Promising approaches to close remaining gaps

"Culturally relevant, community-based oral health programs can serve as the pillars of a thriving, healthy community."

While this data brief shows progress in reducing ECC and untreated tooth decay, AI/AN children are still three times more likely to have dental diseases compared to Caucasian children. There are still significant strides that we must make toward oral health equity. Perhaps, investing in health promotion, prevention, and community-based health programs; expanding accessible and affordable dental services to underserved AI/AN communities; and educating individuals about the importance of oral health in relation to whole health could increase dental sealant utilization. Doing so may reduce ECC, protecting families from facing the high costs of emergency room visits and use of anesthesia.

The expansion of the Community Health Aide Program (CHAP) to the lower 48 states is one approach toward helping our communities achieve optimal oral health. CHAP is a multidisciplinary system of mid-level behavioral, community and dental health professionals that work alongside licensed providers to offer patients increased access to quality care. 

Under the CHAP, tribes’ Indian Health Services facilities have the opportunity to add new mid-level dental providers such as Dental Health Aide Therapists (or Dental Therapists) to the dental team. Under their scope of work, DHATs can fill cavities, place temporary crowns, and perform uncomplicated tooth extractions while dentists tend to more complex, revenue-generating procedures. Dental Therapy has been gaining momentum across the country to provide preventive and routine restorative care to geographically isolated and underserved tribal communities.

In addition, 638 tribally operated programs have been utilizing innovative approaches to address oral health disparities. They include training Community Health Representatives (CHR) to be Community Dental Health Coordinators (CDHC) and training dental assistants to conduct basic dental cleanings. CDHCs provide community-based prevention, care coordination, and patient navigation to link services to individuals who do not typically receive dental care in underserved rural, urban, and native AI/AN communities. Thus, culturally relevant, community-based oral health programs can serve as the pillars of a thriving, healthy community. 

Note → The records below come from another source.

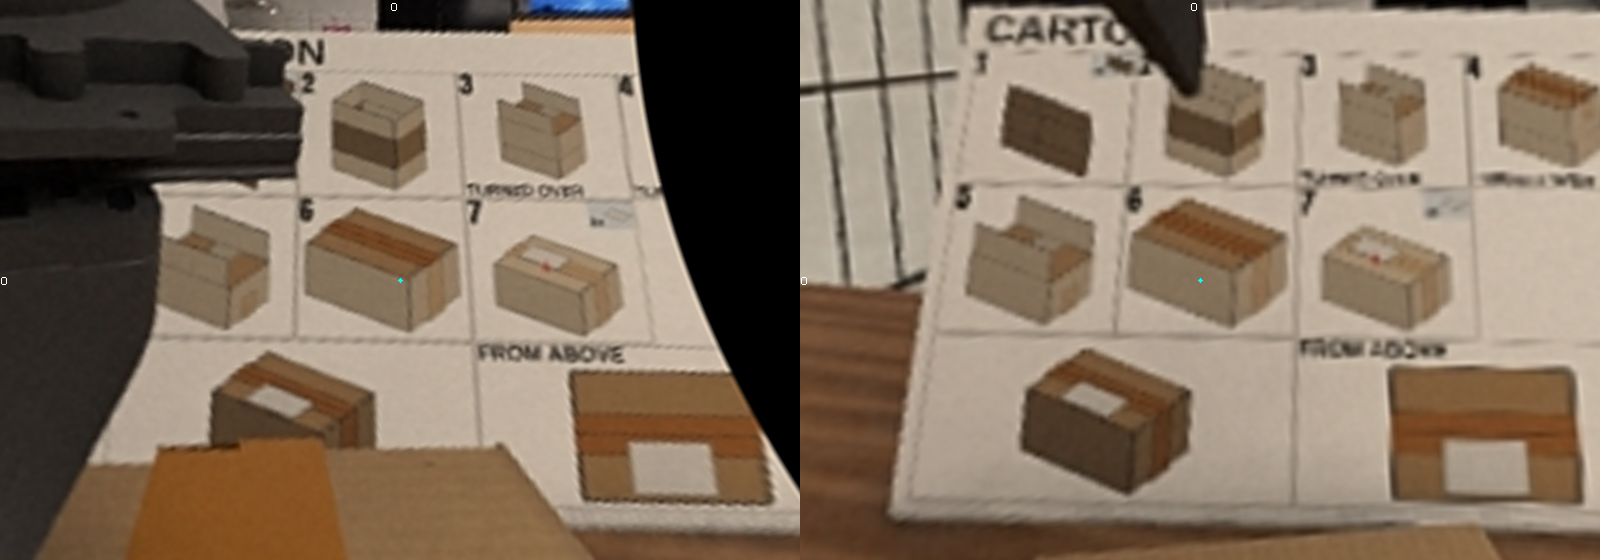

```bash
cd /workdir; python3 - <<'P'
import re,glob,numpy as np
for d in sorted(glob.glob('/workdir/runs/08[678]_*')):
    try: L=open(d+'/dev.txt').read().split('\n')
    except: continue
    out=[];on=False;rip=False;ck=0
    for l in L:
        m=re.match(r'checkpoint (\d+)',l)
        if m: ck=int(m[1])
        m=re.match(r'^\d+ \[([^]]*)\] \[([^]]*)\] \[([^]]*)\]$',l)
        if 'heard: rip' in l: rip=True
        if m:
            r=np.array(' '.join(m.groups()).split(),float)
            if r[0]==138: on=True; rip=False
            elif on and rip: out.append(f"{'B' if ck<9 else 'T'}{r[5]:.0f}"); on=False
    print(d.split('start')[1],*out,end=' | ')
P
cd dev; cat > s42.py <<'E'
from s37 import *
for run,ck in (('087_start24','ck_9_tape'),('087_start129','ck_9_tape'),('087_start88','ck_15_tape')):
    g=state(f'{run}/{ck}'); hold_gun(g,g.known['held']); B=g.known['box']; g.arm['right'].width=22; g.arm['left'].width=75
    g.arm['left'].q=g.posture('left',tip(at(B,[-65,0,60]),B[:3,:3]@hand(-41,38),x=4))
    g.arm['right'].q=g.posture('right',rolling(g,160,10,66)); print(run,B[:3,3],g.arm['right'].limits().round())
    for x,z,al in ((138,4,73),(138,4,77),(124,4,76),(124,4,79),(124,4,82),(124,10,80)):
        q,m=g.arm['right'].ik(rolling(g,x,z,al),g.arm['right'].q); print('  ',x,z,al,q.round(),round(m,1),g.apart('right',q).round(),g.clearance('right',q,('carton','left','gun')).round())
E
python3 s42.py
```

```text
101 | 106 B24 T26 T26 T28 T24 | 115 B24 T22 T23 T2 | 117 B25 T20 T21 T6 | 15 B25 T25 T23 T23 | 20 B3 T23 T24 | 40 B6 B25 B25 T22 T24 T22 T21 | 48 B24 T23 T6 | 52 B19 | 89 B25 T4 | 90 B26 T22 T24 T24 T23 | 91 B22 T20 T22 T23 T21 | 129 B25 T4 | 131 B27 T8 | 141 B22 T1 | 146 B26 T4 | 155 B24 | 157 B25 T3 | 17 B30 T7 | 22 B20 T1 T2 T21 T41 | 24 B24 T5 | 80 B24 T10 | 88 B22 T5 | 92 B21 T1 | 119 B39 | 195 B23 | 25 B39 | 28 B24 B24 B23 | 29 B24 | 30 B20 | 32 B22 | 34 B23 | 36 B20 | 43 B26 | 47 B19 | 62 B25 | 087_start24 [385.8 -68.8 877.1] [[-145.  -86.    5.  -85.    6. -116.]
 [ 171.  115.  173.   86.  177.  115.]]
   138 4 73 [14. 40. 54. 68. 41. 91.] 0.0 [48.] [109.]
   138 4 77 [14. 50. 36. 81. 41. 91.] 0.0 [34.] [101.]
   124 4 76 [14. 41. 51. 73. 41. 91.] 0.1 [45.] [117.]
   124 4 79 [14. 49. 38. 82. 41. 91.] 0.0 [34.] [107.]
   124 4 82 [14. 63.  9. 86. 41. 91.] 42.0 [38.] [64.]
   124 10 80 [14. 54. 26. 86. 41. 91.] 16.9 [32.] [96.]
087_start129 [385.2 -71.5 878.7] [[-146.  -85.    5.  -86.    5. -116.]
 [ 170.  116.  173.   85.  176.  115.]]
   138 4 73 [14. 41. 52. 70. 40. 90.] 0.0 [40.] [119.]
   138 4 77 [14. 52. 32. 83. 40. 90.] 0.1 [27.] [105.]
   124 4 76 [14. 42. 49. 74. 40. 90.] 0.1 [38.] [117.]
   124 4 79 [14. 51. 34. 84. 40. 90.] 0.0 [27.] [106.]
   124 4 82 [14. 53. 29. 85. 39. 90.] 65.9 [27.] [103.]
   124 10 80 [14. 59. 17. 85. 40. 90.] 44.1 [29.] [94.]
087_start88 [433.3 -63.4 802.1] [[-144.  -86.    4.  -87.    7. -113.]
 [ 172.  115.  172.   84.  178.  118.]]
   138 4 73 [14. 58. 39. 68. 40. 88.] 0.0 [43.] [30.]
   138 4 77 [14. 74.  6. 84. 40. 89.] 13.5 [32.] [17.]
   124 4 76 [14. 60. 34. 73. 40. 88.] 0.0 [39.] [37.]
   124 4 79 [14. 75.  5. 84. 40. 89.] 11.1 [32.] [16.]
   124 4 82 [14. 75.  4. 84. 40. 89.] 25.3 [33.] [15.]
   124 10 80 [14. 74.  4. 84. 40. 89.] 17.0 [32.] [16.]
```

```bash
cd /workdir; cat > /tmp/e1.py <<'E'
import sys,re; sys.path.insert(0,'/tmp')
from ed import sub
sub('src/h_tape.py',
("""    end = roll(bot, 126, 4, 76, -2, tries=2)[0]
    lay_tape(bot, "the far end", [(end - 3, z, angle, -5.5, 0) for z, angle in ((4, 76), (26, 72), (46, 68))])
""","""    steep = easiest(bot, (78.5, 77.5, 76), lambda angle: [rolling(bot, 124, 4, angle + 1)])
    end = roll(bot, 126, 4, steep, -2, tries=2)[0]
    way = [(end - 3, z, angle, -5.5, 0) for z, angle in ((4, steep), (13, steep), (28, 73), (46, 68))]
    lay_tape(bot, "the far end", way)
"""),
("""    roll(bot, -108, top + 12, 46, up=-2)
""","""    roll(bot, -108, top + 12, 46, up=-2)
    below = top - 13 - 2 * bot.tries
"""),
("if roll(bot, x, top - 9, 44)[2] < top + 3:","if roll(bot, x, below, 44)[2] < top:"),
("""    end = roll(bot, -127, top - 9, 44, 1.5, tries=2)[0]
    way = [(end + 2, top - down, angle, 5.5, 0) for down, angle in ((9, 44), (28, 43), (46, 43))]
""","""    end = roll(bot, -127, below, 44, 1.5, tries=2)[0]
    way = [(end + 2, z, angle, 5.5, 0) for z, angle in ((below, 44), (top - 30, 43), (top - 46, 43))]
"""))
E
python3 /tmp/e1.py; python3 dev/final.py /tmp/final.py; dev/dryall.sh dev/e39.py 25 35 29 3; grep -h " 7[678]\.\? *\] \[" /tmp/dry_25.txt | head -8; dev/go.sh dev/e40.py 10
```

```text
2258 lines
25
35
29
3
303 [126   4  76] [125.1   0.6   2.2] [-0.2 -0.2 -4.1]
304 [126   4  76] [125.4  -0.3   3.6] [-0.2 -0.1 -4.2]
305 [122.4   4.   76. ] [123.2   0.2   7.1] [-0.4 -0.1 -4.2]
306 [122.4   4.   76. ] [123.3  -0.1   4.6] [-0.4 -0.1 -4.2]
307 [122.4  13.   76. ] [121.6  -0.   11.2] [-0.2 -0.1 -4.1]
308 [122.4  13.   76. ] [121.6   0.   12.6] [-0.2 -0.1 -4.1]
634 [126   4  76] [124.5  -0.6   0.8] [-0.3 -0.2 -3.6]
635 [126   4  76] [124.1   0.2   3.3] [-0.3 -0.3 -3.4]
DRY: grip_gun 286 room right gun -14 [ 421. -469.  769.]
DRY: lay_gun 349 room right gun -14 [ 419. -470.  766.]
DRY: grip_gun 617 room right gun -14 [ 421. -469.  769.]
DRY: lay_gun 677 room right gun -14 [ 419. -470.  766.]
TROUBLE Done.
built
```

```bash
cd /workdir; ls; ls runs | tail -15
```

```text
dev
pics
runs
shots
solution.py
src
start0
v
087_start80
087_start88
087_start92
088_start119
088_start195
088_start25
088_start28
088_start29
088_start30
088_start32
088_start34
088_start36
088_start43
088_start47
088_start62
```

The need for oral health education that emphasizes the importance of baby teeth as a precursor for permanent teeth is paramount. Unfortunately, the perception that baby teeth are not important continues to be a gap that we must close. Healthy baby teeth are important and contribute to a child’s ability to learn, speak, socialize, and eat nutritious foods. 

On a national level, the Native American Response team (NART) was created within the Oral Health Progress and Equity Network (OPEN) to support tribal communities and organizations by sharing resources, information and best practices on systems-change efforts. Recently, NART merged with the Native Oral Health Network (NOHN) to further expand our networks and work to help improve oral health. 

The IHS survey offered a snapshot of where AI/AN children’s experience with dental disease stands today. With ongoing collaboration and creative, culturally applicable solutions, we can continue building on past progress to place all children on a path of good oral health from their earliest years.